Summer is the season to take a break from essential reading, a chance to flip through lighter fare or tackle that hefty classic you’ve been putting off for years.
Typically, the Miser’s summer reading list is overly ambitious. Throughout the season books will be packed into suitcases or backpacks only to emerge with uncreased spines. This weekend, a handful of literary events offer an opportunity to expand your summer reading lineup.
Now in its fifth year, the free weekend-long New York City Poetry Festivalon Governors Island continues to grow — organizers are expecting 4,000 people this year — and gathers a book fair, food trucks, around 50 vendors and a children’s festival on Colonels’ Row.
Drawing on the variety of poetry groups from all five boroughs, readings at the event can be academic or high-minded, musical or theatrical — which will be the case for Kiss Punch Poem, a group that uses poetry readings as a foundation for improv.
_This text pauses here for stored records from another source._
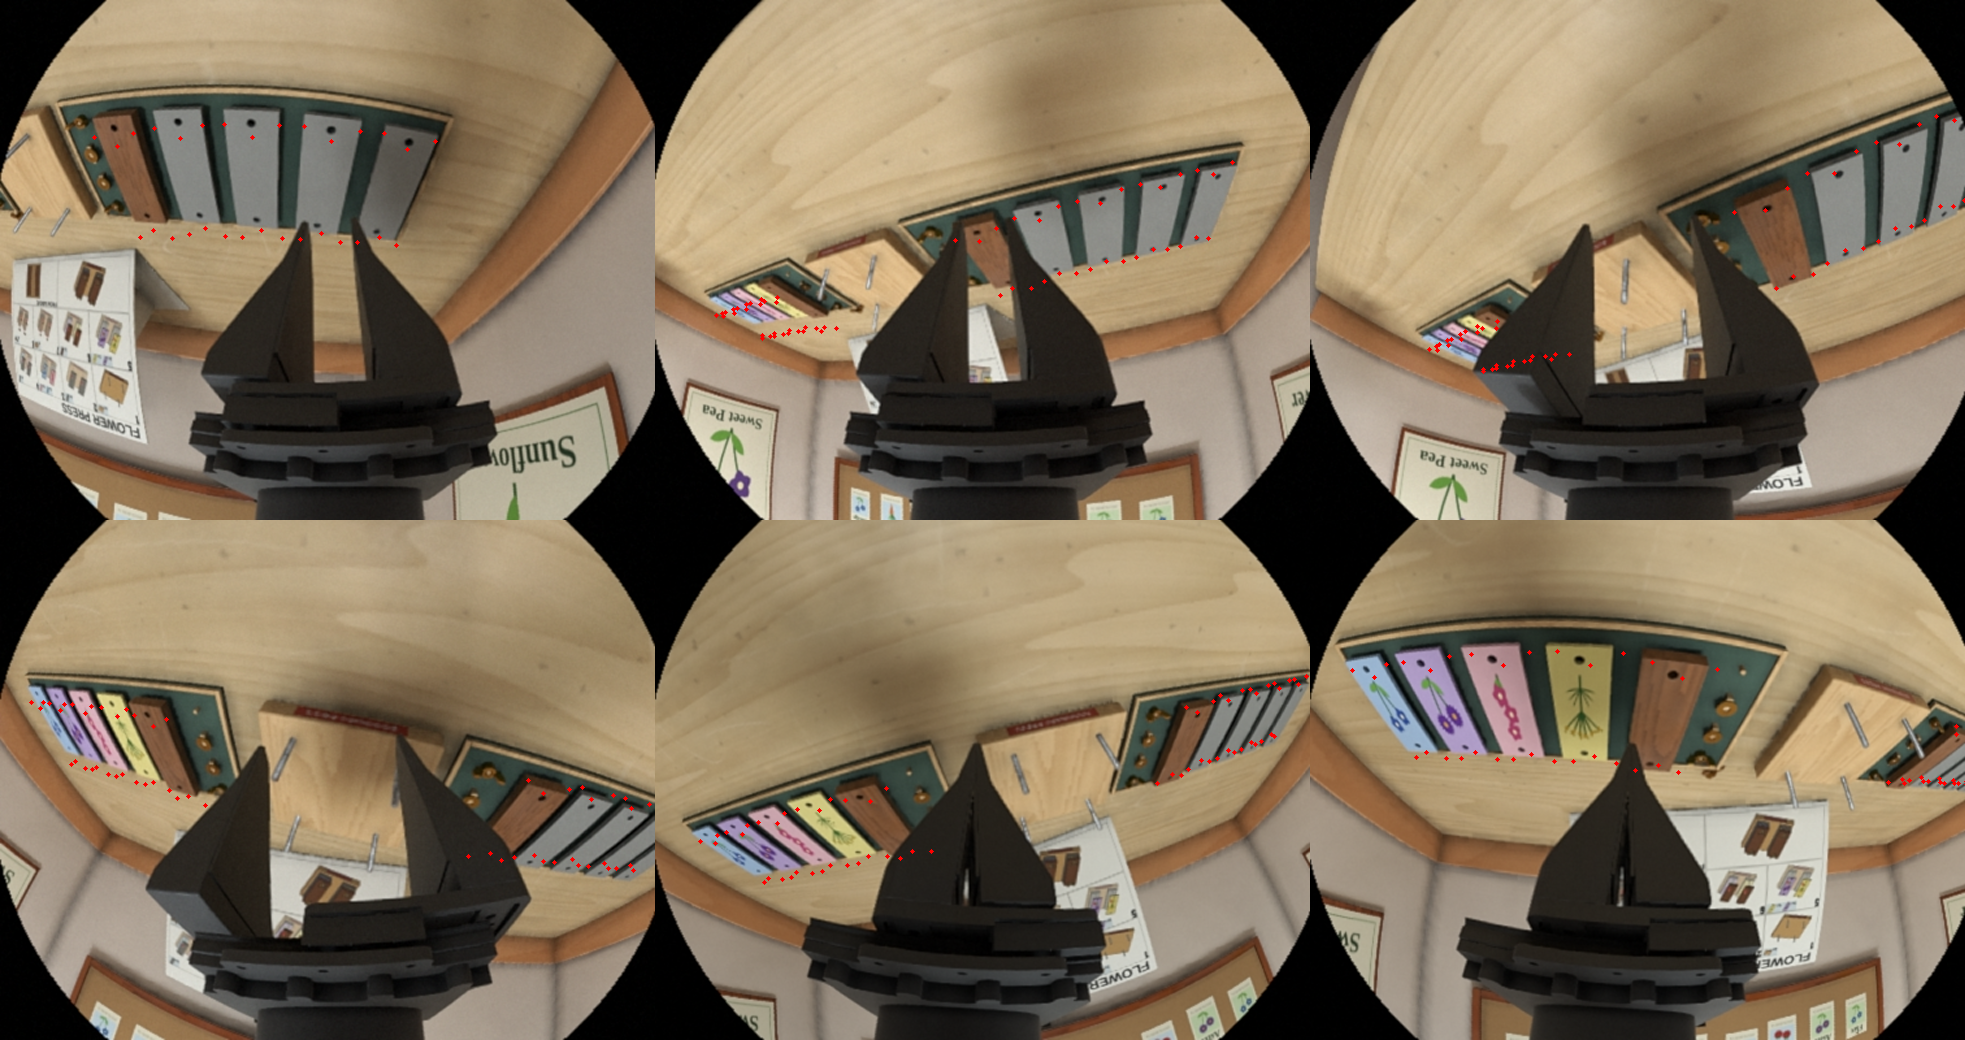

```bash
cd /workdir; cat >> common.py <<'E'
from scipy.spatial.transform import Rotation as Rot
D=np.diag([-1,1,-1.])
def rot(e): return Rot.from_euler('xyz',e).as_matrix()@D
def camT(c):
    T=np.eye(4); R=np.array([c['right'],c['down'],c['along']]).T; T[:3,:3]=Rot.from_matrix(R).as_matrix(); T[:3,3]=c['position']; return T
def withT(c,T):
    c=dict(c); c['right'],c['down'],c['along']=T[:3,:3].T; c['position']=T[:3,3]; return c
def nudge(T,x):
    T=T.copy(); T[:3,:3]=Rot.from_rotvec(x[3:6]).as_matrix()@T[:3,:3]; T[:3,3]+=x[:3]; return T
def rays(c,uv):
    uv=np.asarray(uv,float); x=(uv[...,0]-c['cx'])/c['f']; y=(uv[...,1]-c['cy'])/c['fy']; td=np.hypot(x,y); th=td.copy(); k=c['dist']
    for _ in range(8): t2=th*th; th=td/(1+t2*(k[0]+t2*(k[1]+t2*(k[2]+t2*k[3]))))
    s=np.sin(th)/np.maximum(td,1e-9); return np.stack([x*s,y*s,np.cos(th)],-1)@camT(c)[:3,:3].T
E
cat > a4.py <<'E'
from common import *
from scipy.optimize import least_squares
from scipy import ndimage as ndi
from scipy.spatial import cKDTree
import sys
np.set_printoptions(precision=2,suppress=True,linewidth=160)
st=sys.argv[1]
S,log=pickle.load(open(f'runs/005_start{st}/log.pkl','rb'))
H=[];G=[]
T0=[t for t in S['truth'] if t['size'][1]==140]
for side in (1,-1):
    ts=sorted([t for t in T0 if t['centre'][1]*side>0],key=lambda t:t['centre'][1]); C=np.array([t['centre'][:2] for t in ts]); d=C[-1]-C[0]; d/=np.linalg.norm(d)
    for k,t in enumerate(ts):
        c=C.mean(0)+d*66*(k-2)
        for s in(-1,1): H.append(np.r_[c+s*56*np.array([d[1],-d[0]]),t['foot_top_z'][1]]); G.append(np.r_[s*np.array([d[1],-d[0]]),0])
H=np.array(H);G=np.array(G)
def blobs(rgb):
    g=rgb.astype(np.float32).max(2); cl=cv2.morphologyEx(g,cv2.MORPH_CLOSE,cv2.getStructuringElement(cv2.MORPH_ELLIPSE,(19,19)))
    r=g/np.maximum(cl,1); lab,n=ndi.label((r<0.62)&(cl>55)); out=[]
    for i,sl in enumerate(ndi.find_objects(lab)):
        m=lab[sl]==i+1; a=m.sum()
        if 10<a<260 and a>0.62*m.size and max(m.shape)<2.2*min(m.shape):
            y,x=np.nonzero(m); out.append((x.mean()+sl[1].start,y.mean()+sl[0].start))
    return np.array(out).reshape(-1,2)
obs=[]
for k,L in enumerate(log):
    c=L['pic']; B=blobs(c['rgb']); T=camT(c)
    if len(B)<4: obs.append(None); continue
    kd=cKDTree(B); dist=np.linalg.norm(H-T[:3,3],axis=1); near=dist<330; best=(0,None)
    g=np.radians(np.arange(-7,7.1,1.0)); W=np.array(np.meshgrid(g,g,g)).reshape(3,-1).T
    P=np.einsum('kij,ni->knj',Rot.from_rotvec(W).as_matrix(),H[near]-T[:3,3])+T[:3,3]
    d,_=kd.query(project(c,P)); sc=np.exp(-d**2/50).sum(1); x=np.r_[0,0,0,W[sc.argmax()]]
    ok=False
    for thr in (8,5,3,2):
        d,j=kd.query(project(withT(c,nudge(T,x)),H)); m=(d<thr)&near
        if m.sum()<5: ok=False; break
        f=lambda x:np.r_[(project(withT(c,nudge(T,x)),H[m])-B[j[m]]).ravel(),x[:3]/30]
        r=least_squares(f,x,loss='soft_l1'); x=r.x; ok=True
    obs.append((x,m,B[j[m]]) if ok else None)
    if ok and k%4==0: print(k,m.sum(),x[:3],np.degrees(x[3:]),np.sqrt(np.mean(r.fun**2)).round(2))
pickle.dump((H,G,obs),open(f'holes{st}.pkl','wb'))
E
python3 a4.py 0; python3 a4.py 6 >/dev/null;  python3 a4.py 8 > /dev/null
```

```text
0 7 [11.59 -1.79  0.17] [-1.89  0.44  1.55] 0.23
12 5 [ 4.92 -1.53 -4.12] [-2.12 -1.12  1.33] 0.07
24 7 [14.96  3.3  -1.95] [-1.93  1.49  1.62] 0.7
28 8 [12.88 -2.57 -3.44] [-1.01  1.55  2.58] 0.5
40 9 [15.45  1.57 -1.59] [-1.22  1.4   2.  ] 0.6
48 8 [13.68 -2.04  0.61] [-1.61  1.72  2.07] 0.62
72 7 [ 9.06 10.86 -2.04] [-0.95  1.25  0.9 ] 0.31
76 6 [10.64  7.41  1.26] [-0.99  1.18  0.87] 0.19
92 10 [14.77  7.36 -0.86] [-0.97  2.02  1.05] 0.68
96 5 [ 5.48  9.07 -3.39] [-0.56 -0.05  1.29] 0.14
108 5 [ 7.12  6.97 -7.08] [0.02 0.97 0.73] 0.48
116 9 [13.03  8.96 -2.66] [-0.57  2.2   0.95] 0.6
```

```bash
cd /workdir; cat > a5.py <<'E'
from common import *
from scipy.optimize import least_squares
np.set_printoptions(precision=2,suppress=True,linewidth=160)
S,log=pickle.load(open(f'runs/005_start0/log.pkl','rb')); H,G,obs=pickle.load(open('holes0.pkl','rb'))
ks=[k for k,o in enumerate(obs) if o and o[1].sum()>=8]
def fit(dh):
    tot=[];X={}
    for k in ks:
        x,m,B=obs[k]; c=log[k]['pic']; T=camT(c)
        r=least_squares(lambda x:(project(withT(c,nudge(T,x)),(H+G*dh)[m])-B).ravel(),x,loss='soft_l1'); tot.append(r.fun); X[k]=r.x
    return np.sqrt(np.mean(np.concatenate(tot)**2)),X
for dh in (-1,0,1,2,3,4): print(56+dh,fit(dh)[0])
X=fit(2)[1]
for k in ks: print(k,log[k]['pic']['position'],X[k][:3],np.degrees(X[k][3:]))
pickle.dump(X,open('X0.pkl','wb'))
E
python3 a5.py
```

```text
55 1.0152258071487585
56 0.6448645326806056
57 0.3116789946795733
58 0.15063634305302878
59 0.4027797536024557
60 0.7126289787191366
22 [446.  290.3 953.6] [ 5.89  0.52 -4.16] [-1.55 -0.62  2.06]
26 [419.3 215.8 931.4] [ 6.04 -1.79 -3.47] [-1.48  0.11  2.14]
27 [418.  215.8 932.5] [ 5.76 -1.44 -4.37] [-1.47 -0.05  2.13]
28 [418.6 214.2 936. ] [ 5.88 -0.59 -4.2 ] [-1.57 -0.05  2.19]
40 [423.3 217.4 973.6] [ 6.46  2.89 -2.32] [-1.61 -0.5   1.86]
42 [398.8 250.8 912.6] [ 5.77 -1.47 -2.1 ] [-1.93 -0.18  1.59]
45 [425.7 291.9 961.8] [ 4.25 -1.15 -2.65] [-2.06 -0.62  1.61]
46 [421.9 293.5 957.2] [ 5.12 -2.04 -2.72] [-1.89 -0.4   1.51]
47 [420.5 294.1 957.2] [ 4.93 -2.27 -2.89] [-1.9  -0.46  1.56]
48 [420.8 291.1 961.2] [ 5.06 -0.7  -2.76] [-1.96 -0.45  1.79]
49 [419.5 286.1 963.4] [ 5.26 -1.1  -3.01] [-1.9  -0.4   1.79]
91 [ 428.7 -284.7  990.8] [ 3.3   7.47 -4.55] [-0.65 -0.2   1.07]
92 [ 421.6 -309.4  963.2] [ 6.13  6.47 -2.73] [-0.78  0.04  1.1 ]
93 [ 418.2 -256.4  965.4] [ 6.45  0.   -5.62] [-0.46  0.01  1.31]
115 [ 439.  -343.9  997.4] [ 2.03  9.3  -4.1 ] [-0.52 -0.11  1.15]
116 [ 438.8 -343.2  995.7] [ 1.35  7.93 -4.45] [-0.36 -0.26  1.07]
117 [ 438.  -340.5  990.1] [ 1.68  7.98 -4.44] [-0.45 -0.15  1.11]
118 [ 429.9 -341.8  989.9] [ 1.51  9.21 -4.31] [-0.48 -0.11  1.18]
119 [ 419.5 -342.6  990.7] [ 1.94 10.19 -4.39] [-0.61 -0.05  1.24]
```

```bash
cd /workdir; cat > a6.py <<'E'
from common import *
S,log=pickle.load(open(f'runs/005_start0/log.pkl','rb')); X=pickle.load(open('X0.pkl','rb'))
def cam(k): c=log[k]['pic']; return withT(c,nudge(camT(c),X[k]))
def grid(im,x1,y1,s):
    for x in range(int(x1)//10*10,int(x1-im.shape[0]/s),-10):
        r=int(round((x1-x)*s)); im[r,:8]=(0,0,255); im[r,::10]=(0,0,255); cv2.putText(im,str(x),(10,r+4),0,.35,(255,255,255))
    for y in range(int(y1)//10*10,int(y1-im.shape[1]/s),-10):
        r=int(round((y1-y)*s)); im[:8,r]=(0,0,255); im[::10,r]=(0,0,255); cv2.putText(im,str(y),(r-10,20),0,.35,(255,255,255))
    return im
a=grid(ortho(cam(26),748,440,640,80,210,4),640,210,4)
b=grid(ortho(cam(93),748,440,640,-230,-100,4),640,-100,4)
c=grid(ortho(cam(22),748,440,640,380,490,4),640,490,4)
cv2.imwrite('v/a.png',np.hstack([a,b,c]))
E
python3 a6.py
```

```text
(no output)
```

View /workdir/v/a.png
Nicholas Adamski, a founder of the festival, said he was surprised by how diverse the event had become, adding that attendees can expect to see a wide-ranging group of poets and performers, including the headliners Nick Flynn and Patricia Spears Jones (Sunday at 3 p.m.), high school writers from the Bronx, M.F.A. students and Nuyorican poets.
Nearby, inside one of the elegant officers’ quarters, visitors can join “The Typewriter Project,” an installation that fuses the analog and the digital by uploading and publishing text from a typewriter online. Upstairs, you can get your kicks at the poetry brothel — where the trade is in words, not flesh.
(Saturday and Sunday, 11 a.m. to 6 p.m., Colonels’ Row, Governors Island; newyorkcitypoetryfestival.com. “The Typewriter Project” and poetry brothel are in Building 407. Ferries run from South Ferry, in Lower Manhattan, and from Brooklyn Bridge Park; schedules are at govisland.com.)
On Saturday, the intimate Pete’s Mini Zine Fest, an open studio for self-published magazines, features unusual reads.
Among the 25 writers and artists presenting their work at the festival are Ayun Halliday, author and illustrator of The East Village Inky and the so-called queen of zines; Elvis B, a transgender activist and author of the zine Homos in Herstory; and the writer and graphic designer Adam J. Kurtz, of BuzzFeed and Urban Outfitters fame.
This is an adult event — it takes place at Pete’s Candy Store, a bar that serves liquor, not sweets — and perusing titles with a drink in hand is encouraged.
Before the weekend is over, stop by Greenlight Bookstore’s midsummer sidewalk sale, where hundreds of slightly worn books can be had at a discount.
(Pete’s Mini Zine Fest: Saturday 2 to 7 p.m., Pete’s Candy Store, Williamsburg, Brooklyn; petesmzf.blogspot.com. Sidewalk sale: Greenlight Bookstore, Fort Greene, Brooklyn; 718-246-0200; greenlightbookstore.com.)